Die Ankerfunktion für das Währungssystem, wie es sie zu DM-Zeiten noch gab, haben die Goldreserven verloren. Trotzdem lehnt die Bundesbank Goldverkäufe im großen Stil ab, um damit die Löcher im Bundeshaushalt zu stopfen. Sie glaubt daran, dass die Reserven vor allem auch eine psychologische Wirkung haben. Die Zentralbank geht davon aus, dass sie damit ihre Glaubwürdigkeit und Unabhängigkeit bewahren besser kann.
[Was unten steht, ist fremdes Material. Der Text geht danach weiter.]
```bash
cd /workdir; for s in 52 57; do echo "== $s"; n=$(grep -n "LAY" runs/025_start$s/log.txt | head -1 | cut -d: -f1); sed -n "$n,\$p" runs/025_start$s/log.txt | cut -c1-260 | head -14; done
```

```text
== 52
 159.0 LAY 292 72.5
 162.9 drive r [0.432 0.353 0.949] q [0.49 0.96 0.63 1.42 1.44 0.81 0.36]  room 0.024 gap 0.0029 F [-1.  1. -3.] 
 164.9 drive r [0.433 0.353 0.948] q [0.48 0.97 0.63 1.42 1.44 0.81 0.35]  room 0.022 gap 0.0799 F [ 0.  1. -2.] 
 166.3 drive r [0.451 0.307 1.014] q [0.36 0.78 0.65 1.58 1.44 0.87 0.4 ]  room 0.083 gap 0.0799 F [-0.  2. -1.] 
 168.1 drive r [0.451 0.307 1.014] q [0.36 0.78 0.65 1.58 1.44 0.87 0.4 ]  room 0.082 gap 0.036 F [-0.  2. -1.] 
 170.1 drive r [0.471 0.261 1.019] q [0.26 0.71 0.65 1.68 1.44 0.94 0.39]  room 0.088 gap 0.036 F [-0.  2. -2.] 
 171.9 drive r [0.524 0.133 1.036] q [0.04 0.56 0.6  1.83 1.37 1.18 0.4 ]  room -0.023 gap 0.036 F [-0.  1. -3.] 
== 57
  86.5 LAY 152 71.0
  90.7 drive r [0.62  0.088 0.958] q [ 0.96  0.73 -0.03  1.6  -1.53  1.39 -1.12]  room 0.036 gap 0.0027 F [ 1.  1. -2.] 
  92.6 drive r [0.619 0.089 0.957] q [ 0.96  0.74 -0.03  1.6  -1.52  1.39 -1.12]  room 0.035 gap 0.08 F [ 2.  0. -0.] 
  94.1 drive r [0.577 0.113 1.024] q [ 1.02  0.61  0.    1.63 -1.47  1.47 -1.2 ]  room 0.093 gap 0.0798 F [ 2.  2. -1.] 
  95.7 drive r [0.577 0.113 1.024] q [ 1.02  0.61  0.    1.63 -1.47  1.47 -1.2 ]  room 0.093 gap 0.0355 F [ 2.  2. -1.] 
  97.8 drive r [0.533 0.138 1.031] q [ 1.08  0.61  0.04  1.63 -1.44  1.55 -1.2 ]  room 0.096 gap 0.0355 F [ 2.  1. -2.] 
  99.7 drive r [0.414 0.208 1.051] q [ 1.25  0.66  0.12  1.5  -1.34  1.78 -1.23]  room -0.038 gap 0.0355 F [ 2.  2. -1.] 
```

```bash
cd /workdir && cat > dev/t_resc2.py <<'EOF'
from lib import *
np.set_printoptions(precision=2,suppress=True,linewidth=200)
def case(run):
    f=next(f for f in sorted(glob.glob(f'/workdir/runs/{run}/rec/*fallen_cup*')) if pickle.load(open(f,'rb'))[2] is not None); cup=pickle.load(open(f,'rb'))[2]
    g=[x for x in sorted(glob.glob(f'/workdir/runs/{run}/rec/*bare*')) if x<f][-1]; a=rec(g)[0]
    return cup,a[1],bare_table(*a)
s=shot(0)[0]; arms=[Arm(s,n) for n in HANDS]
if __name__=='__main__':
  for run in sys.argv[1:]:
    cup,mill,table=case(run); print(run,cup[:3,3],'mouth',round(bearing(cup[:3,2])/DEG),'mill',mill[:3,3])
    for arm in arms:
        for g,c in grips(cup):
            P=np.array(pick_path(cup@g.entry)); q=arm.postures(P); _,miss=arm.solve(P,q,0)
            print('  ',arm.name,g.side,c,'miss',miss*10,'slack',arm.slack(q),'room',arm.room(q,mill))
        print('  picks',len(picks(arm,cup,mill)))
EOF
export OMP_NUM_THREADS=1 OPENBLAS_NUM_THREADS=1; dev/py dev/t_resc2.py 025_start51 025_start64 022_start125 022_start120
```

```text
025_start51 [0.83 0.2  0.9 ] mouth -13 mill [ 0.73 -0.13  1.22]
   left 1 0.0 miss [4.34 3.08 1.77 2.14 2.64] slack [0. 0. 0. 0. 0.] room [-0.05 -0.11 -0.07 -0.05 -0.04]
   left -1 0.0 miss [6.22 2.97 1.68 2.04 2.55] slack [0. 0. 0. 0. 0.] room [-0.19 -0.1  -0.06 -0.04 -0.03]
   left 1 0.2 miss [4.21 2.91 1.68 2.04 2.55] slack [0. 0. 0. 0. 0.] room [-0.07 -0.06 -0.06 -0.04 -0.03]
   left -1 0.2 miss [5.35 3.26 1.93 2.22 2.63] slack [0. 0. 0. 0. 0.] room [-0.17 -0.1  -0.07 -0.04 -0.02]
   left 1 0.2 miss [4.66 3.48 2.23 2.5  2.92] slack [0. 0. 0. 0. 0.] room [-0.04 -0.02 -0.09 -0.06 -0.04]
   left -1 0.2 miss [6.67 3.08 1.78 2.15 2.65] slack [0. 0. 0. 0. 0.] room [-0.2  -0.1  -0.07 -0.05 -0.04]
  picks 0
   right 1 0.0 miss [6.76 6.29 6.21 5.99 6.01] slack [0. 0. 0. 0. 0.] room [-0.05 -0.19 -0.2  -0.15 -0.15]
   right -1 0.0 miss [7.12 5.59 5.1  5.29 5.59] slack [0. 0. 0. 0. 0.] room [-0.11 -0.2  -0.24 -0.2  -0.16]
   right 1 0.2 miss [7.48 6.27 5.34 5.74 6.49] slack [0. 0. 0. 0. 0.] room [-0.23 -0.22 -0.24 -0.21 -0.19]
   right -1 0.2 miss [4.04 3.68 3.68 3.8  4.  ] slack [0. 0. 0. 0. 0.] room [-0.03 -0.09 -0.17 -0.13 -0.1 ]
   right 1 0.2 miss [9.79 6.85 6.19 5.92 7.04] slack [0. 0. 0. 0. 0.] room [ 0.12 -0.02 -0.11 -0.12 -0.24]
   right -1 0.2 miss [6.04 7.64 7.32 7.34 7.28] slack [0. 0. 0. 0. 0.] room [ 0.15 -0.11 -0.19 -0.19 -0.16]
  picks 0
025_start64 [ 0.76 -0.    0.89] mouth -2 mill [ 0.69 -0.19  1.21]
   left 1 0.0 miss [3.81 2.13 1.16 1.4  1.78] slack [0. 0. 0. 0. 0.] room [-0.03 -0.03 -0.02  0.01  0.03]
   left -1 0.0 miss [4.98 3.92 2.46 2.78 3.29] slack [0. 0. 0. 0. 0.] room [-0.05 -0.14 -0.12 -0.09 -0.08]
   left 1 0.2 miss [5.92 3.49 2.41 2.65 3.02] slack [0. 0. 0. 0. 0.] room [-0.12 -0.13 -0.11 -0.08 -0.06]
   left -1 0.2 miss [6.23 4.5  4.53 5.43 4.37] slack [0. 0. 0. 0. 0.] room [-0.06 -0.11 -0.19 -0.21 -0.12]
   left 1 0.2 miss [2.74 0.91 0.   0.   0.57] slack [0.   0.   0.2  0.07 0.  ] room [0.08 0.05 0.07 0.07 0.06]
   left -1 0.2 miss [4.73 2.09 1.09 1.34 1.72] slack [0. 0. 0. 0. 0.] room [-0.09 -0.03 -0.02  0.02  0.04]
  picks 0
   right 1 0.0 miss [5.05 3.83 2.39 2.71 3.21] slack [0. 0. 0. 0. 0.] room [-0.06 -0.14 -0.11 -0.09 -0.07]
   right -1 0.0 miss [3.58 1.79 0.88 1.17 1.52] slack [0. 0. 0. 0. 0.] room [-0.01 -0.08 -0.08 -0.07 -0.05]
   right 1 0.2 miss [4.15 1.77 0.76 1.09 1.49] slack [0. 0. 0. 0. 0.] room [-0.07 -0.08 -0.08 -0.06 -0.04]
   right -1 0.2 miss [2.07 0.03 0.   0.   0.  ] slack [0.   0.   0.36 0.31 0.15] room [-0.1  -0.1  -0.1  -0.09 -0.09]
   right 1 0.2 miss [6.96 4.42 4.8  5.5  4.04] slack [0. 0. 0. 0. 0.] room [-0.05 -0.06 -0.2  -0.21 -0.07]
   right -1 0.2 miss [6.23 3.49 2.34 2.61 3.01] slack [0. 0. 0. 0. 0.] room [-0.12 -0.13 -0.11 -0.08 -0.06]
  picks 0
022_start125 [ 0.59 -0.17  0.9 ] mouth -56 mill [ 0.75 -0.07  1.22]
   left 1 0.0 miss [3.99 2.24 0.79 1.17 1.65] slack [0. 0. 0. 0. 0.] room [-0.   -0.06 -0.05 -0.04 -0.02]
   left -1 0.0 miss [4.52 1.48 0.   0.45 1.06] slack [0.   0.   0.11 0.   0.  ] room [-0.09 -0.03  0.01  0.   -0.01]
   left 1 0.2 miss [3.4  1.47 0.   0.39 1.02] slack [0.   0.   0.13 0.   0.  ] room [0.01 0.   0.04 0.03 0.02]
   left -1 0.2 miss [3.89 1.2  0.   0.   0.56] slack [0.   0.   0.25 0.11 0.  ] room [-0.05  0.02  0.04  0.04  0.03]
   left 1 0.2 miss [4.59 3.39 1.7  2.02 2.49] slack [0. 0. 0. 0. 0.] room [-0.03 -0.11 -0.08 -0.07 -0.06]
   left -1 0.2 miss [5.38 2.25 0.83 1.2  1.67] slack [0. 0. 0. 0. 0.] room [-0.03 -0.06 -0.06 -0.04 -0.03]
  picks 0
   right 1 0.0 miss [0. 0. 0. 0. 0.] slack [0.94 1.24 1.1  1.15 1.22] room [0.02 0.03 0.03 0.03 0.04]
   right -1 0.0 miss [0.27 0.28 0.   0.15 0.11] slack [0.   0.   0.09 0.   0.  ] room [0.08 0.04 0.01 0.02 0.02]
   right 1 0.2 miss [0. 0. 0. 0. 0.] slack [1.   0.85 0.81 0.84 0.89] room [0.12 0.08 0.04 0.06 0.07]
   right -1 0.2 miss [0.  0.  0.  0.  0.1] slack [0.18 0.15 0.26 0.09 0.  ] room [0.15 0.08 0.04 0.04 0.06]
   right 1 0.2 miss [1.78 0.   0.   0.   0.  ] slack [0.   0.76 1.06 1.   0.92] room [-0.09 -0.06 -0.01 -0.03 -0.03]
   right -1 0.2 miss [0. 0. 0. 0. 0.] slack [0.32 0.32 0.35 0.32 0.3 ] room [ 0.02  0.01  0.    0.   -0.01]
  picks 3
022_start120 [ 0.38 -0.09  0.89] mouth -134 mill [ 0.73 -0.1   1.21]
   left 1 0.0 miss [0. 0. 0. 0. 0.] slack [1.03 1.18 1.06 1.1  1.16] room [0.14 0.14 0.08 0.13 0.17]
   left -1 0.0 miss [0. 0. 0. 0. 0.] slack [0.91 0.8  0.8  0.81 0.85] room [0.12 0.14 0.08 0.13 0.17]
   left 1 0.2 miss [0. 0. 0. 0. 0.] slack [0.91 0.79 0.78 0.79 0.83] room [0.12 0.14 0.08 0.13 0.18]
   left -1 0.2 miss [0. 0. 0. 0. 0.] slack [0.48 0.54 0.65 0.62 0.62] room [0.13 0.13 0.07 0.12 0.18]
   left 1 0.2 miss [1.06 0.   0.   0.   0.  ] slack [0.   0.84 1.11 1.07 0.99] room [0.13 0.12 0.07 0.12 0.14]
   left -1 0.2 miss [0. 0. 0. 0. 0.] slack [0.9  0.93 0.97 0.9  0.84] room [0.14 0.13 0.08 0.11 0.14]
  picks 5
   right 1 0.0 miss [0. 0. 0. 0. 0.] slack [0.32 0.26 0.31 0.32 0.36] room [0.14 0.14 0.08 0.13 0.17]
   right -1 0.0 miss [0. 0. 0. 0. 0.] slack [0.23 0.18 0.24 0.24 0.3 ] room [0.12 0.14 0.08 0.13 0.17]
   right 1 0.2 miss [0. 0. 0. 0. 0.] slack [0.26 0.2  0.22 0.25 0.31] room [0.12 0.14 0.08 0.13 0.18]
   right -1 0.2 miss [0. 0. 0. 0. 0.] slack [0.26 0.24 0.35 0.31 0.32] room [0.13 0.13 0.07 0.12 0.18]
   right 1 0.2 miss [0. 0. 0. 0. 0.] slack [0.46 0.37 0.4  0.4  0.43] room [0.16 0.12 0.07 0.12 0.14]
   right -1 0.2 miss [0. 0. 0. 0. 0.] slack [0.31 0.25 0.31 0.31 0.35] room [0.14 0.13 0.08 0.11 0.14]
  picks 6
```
In dieser Konstellation verhielt sich der Markt also paradox. Denn niedrige oder gar negative Realzinsen sind eigentlich eine gute Voraussetzung für einen steigenden Goldpreis. Zugleich sind die Probleme und Krisenherde an den Finanzmärkten nicht weniger geworden: Chinas Notenbank tritt bei der Kreditvergabe auf die Bremse und laviert am Rande einer massiven Bankenkrise. Japan will die Geldmenge bis 2014 verdoppeln und so die Inflation zur Konjunkturbelebung schüren. Auch in Südeuropa steht es unverändert schlecht um die Krisenländer Griechenland, Italien, Spanien und Zypern. In Frankreich droht nach verfehlter Wirtschaftspolitik auch noch ein neuer Krisenherd weit größeren Ausmaßes. Es gibt also reichlich Gründe dafür, an einen langfristigen Erfolg eines Goldinvestments zu glauben.
Obwohl als Krisenschutz sinnvoll, sieht Weinberg den Goldpreis weiter skeptisch. „Wir rechnen mit einer Stabilisierung beim Goldpreis, aber es gibt kaum Anlass für eine Gold-Hausse. Der Goldpreis wird wohl langsamer steigen, als von uns gedacht“, prognostiziert Weinberg.